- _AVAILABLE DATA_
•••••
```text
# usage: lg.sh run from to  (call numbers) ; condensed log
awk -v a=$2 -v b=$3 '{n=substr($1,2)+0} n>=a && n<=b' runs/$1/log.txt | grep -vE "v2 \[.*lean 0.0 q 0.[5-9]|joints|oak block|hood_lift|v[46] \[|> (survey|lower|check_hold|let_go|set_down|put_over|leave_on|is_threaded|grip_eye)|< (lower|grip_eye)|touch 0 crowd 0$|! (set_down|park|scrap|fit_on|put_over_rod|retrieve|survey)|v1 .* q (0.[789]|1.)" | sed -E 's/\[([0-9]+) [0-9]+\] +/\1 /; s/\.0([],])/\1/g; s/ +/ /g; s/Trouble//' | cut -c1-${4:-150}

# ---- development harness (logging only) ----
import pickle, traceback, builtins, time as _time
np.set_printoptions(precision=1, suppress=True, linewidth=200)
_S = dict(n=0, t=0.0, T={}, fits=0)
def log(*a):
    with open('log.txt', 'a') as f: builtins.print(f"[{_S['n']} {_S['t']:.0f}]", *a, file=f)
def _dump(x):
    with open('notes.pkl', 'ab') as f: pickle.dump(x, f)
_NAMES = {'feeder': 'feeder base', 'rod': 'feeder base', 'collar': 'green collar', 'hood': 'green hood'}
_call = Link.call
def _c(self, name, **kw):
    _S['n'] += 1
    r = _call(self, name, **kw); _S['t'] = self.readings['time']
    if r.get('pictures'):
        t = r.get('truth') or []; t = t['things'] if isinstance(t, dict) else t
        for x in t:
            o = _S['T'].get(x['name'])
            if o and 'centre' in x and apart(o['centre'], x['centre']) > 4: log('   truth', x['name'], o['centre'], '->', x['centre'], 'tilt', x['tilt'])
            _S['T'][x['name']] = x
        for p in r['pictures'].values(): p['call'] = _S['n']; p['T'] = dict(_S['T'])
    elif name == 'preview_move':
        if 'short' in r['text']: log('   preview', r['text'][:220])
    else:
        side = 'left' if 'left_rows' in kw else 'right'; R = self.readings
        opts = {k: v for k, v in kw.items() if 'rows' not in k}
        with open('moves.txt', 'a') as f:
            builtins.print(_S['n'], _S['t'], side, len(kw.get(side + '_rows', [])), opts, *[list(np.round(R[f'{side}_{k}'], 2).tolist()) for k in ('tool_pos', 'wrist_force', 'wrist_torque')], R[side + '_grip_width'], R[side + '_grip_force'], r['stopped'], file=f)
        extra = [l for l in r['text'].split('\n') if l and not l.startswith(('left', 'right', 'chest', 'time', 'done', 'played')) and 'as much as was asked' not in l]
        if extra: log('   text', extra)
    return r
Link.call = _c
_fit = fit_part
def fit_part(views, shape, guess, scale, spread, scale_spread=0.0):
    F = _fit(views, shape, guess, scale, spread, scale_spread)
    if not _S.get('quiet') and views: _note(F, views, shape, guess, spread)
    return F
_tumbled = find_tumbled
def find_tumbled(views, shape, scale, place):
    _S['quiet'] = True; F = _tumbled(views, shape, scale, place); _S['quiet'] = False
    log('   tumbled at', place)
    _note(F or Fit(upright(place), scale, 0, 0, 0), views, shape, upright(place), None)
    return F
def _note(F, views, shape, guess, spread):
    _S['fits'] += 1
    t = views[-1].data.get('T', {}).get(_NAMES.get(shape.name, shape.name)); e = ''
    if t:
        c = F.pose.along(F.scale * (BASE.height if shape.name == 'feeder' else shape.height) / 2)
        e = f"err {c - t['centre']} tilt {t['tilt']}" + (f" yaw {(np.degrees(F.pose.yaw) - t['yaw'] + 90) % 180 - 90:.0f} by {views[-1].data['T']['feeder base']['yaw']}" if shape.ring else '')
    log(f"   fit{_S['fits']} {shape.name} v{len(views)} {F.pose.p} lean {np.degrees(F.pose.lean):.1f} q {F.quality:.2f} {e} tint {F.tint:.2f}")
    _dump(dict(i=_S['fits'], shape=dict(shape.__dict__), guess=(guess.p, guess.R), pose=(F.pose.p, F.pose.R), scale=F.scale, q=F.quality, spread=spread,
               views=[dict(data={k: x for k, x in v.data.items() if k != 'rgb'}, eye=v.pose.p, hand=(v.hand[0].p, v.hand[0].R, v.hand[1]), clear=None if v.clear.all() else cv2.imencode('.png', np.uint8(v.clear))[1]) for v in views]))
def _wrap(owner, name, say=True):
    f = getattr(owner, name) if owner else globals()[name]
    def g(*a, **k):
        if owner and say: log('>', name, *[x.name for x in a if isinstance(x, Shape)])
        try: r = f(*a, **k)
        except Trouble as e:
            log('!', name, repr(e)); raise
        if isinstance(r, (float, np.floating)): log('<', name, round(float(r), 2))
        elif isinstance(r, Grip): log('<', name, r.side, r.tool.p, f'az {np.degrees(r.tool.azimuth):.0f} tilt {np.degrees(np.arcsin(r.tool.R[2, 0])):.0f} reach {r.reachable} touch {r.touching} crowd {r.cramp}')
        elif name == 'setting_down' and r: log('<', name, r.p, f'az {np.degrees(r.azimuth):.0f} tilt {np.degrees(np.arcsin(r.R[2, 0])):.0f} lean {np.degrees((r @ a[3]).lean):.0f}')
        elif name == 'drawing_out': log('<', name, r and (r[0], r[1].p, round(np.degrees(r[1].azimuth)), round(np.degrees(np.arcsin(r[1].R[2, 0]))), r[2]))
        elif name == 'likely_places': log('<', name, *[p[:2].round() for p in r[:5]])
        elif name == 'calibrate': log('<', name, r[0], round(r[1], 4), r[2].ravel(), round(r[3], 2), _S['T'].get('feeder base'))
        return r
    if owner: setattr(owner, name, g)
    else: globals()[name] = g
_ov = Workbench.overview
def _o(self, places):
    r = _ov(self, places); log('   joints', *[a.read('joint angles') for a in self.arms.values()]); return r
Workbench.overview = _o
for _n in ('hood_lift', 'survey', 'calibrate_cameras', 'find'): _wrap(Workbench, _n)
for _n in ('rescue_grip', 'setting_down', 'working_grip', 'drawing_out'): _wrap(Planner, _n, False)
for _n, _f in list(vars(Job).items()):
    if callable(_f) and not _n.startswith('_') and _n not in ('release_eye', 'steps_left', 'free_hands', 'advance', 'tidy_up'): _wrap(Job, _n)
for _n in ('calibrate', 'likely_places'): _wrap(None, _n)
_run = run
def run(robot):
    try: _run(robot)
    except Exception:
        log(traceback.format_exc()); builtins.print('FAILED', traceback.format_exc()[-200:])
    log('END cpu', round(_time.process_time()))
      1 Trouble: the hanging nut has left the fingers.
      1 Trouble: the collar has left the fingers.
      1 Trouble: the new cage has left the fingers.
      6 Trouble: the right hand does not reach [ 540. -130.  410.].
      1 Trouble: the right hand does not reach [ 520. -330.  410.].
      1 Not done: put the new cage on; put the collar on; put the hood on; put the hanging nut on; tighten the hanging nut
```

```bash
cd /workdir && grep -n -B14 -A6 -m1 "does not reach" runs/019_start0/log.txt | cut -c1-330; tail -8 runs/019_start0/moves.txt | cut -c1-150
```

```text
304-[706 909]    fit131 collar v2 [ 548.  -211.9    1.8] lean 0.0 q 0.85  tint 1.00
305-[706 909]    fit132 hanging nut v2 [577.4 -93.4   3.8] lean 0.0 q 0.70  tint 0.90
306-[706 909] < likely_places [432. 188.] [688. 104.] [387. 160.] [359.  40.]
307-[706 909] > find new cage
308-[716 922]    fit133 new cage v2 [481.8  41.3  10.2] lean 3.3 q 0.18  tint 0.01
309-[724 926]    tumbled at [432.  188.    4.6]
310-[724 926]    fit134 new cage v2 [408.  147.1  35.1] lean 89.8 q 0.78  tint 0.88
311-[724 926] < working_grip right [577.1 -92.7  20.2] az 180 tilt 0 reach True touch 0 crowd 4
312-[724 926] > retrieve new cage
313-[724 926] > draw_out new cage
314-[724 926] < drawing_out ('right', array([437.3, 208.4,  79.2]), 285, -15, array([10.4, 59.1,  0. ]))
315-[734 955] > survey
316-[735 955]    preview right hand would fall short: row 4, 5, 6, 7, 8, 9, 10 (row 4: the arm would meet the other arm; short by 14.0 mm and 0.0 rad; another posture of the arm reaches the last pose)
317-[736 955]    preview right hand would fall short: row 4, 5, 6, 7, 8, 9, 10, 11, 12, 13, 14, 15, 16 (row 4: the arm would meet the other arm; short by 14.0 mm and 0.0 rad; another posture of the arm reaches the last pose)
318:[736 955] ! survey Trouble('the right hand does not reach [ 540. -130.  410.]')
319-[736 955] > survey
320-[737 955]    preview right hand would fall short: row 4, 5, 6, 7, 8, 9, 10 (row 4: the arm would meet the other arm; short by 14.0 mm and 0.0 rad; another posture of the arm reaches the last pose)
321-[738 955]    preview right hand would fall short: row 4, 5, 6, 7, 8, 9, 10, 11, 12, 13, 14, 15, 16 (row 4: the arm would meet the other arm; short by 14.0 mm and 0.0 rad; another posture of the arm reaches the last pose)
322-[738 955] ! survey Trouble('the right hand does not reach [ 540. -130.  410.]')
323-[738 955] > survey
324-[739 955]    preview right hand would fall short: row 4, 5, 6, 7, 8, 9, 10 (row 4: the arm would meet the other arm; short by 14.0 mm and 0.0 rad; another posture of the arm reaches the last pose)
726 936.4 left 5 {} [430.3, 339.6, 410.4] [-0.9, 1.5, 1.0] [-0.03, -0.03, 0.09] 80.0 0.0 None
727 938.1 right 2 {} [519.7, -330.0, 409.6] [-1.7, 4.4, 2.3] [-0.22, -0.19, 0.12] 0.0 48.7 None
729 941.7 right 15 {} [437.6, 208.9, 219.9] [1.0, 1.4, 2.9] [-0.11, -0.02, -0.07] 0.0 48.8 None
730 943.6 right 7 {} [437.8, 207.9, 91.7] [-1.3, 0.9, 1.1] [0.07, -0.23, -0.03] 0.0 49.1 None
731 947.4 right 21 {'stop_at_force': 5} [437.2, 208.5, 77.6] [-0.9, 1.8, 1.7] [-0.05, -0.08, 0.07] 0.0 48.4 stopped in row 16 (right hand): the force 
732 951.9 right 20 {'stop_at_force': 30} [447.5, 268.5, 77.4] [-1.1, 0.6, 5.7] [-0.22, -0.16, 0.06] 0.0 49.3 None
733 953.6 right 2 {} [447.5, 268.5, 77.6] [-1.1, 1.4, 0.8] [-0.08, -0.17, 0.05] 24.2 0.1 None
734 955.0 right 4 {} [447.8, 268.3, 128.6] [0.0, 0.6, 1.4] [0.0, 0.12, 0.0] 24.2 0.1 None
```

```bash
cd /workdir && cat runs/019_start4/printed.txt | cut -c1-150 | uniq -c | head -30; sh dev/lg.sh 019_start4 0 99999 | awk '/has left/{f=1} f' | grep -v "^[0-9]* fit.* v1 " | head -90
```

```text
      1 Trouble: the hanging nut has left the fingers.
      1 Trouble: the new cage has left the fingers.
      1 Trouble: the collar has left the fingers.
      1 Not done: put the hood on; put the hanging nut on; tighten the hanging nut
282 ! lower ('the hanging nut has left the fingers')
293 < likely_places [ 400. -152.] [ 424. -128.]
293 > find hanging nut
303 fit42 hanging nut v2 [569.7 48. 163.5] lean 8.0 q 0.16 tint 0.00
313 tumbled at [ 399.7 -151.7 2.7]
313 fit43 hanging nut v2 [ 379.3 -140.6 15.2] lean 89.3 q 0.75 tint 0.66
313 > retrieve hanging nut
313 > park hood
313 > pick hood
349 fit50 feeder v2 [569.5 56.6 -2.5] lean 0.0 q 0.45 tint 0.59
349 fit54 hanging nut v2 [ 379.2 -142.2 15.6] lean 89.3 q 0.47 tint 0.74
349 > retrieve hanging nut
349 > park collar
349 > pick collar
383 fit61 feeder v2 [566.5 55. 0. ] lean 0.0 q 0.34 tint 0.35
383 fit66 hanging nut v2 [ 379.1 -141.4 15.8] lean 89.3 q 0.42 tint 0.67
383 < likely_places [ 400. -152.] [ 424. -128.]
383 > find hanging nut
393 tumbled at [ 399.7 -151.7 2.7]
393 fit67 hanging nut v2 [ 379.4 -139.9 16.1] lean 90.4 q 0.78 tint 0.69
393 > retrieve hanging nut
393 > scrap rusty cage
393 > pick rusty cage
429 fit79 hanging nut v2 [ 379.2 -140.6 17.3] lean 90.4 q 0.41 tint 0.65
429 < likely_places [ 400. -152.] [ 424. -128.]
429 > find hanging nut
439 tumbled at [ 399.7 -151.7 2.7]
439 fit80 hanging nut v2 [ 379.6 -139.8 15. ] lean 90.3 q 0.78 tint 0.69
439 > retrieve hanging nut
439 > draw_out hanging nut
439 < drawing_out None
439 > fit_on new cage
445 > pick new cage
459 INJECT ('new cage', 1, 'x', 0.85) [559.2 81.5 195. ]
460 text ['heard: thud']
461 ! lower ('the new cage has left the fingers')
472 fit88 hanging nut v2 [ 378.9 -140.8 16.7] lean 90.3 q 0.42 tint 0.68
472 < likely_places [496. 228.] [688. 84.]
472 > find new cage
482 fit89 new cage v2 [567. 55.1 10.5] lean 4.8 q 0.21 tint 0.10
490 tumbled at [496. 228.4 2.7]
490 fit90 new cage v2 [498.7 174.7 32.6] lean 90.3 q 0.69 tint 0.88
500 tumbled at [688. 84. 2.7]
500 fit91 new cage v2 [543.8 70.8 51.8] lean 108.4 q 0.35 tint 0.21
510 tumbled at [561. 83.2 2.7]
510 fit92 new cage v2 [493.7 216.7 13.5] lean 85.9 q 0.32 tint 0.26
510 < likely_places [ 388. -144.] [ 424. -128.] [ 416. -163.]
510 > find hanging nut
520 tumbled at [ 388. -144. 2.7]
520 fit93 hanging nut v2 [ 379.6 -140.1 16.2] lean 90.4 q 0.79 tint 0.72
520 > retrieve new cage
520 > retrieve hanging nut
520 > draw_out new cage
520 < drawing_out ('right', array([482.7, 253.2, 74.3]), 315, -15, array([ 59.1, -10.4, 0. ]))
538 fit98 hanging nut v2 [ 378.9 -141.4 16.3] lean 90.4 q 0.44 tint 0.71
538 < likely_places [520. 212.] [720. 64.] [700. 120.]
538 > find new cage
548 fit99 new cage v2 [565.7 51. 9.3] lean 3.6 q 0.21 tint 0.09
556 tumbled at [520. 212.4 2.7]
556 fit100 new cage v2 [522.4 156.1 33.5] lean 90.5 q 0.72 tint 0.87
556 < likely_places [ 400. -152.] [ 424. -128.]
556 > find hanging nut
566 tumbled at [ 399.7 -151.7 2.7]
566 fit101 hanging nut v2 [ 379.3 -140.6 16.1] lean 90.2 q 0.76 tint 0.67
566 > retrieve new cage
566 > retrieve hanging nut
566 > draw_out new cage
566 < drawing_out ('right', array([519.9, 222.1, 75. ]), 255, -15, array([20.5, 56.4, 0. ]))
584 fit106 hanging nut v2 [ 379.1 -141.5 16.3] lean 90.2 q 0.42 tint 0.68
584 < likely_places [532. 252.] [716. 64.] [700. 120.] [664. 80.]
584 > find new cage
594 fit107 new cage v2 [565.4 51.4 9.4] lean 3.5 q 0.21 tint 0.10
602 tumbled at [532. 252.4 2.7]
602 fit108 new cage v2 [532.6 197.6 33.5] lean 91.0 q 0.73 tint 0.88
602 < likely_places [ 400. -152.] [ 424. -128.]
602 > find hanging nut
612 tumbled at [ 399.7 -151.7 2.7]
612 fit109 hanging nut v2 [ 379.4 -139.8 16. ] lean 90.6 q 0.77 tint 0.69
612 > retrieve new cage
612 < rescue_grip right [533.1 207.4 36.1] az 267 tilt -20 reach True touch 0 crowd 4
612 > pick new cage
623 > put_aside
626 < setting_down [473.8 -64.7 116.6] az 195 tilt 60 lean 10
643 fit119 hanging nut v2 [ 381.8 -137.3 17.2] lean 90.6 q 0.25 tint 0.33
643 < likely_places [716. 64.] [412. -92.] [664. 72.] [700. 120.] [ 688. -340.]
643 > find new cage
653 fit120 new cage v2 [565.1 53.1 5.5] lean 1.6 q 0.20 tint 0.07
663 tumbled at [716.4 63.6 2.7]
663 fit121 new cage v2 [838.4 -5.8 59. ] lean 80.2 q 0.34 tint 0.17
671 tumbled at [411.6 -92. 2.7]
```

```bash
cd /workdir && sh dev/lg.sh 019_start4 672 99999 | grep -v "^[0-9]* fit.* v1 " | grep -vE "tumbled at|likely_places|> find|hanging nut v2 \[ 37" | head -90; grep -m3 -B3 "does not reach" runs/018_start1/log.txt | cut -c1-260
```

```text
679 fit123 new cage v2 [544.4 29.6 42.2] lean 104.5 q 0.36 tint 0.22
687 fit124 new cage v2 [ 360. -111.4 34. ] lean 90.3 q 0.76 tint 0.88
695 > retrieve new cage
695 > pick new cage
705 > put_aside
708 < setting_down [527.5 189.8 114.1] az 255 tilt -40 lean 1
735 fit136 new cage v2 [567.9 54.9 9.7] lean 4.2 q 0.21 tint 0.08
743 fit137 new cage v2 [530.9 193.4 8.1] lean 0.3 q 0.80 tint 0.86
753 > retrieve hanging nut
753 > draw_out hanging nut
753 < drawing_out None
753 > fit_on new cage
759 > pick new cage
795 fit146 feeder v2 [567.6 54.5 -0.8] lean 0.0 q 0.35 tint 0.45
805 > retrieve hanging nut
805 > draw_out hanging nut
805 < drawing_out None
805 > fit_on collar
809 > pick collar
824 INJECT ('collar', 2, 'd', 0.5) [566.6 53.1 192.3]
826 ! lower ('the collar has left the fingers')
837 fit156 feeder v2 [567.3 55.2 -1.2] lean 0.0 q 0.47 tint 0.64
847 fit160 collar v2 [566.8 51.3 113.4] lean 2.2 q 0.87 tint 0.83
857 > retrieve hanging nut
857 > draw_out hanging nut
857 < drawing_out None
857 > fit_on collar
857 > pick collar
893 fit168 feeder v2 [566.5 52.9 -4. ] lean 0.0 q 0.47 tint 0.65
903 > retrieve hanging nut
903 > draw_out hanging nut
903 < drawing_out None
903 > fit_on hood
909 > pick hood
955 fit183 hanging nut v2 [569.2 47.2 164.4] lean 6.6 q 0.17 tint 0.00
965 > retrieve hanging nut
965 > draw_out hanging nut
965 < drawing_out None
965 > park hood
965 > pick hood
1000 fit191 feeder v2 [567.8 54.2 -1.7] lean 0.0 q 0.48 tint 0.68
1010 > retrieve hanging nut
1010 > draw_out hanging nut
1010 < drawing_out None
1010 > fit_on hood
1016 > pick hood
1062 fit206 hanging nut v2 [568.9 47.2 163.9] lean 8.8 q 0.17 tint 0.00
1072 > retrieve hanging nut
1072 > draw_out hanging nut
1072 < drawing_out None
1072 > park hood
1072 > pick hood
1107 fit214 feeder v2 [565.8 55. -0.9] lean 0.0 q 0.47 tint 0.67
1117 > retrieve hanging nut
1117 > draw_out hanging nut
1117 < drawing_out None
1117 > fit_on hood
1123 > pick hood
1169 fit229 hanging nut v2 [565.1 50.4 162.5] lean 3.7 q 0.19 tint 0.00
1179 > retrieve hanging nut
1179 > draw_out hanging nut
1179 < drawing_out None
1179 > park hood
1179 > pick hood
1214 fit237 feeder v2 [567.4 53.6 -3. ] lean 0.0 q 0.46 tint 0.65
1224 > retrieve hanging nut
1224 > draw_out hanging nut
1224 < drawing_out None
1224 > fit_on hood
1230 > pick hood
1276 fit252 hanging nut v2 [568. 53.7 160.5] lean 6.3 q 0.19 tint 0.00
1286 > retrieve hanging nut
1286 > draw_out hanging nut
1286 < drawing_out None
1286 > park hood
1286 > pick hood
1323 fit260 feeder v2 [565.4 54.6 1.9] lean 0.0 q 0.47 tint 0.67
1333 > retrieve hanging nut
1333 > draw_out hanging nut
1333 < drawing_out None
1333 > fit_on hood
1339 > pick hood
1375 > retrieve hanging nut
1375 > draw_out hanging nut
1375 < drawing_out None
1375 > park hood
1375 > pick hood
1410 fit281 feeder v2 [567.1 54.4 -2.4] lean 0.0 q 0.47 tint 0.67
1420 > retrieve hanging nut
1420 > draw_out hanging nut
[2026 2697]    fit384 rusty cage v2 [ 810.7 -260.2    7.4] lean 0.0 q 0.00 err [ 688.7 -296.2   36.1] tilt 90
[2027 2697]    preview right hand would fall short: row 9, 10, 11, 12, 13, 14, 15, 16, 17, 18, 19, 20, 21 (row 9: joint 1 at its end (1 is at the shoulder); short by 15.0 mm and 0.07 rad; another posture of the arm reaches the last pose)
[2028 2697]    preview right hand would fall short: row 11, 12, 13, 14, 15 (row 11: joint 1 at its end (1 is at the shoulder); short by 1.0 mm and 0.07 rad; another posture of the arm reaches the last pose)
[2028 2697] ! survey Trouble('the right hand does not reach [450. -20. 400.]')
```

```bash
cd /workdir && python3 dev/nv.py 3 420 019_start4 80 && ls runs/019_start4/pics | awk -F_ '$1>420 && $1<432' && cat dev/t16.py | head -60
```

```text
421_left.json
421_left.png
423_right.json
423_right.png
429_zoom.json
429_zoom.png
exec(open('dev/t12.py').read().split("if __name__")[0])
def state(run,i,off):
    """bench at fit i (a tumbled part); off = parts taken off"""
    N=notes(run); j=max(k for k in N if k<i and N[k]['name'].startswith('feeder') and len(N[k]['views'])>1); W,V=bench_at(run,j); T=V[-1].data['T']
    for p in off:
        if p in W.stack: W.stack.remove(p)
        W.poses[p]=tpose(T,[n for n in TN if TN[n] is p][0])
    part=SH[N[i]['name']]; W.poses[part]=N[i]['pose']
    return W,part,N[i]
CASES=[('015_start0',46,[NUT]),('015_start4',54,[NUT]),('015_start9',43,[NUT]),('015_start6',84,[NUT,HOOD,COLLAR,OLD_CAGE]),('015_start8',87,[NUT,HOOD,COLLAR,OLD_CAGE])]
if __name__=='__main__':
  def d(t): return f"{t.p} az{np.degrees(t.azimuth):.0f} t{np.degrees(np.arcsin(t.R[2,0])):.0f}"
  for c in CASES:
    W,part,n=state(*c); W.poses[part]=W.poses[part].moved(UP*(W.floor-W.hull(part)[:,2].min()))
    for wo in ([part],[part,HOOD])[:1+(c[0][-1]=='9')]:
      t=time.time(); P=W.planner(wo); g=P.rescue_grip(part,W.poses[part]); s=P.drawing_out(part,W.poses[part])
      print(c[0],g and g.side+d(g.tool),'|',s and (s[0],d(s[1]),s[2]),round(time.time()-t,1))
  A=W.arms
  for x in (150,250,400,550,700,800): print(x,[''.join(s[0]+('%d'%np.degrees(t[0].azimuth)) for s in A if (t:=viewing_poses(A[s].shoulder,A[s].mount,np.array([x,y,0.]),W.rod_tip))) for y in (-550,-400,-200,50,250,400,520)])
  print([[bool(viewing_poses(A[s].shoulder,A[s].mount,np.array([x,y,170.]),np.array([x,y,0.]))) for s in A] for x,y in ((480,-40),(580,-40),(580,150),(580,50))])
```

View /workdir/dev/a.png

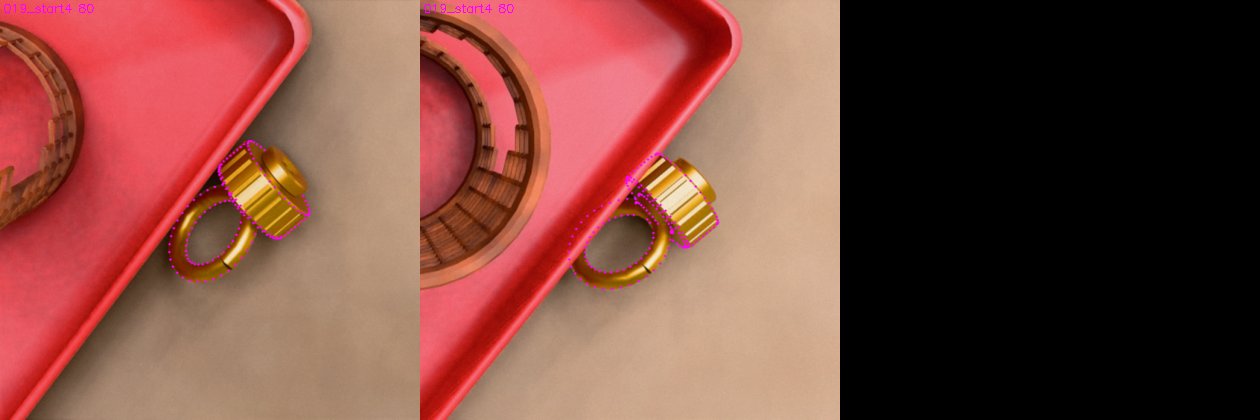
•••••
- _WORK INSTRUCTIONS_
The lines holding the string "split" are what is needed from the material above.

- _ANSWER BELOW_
        extra = [l for l in r['text'].split('\n') if l and not l.startswith(('left', 'right', 'chest', 'time', 'done', 'played')) and 'as much as was asked' not in l]
exec(open('dev/t12.py').read().split("if __name__")[0])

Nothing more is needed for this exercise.